Generati per la vita eterna

Due giorni dopo, tramite un laconico messaggio di C., M. apprende che è tutto finito. Nonostante la disperazione totale che proviamo in famiglia, avvertiamo subito una grazia sovrannaturale scaturita dalle preghiere di quei giorni: ci rendiamo conto che non proviamo odio nei confronti della ragazza e della sua famiglia, ma una cristiana pietà. Tantissime persone si stringono intorno a M., sostenendolo e apprezzandone il coraggio e la determinazione. Io e mio marito ci scopriamo fieri di questo ragazzo, improvvisamente divenuto uomo, con una coscienza retta e capace di ascoltarla. Il suo padre spirituale e una psicologa esperta nella rielaborazione del lutto lo aiutano nella ricostruzione di sé. Da parte mia, cerco di parlare poco e di accoglierlo semplicemente tra le mie braccia le volte in cui crolla, mentre sento la ferita grondante nel cuore. Torniamo alle nostre attività quotidiane, io al mio insegnamento e lui allo studio universitario.

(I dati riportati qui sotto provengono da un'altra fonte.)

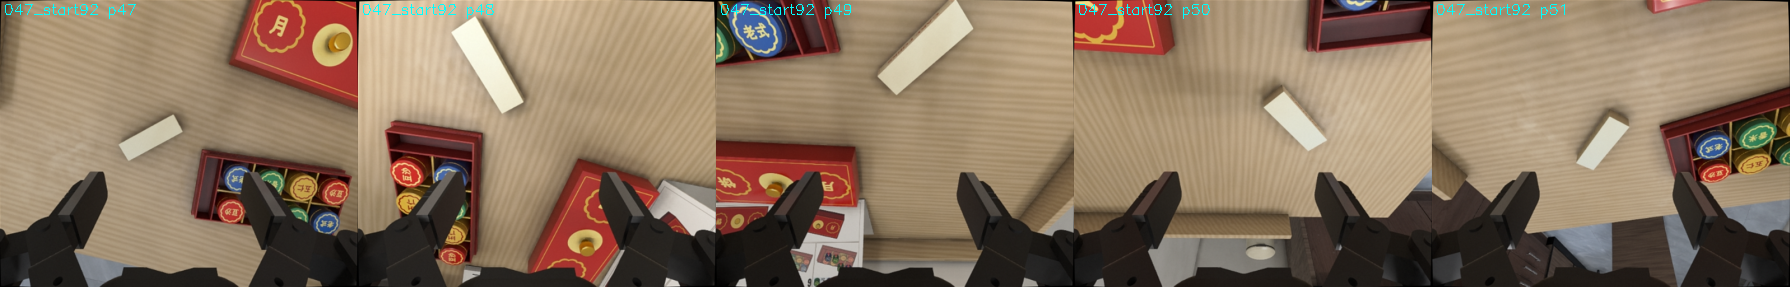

Sono docente di Religione Cattolica in un Liceo e immagino, in un primo momento, che non sarò più in grado di affrontare in classe il tema con la dovuta lucida serietà, ma M. mi sprona a proseguire; lui stesso si renderà poi disponibile a parlare in pubblico ed in privato della sua vicenda, nella convinzione che la conoscenza della sua storia possa essere utile a chi si trovasse nella medesima situazione. Io stessa, pur consapevole che questo dramma mi accompagnerà ogni istante della mia vita, comprendo rapidamente che, il messaggio a tutela della vita nascente che tento di trasmettere quotidianamente, acquisterà più forza, proprio tramite la mia testimonianza vissuta. Il mio nipotino, Paolo, come è stato chiamato da M. ci aspetta in Cielo ed io persevero nel dare voce anche a lui che non ha potuto averla, nella ferma convinzione che dal male bisogna sempre trarre il bene.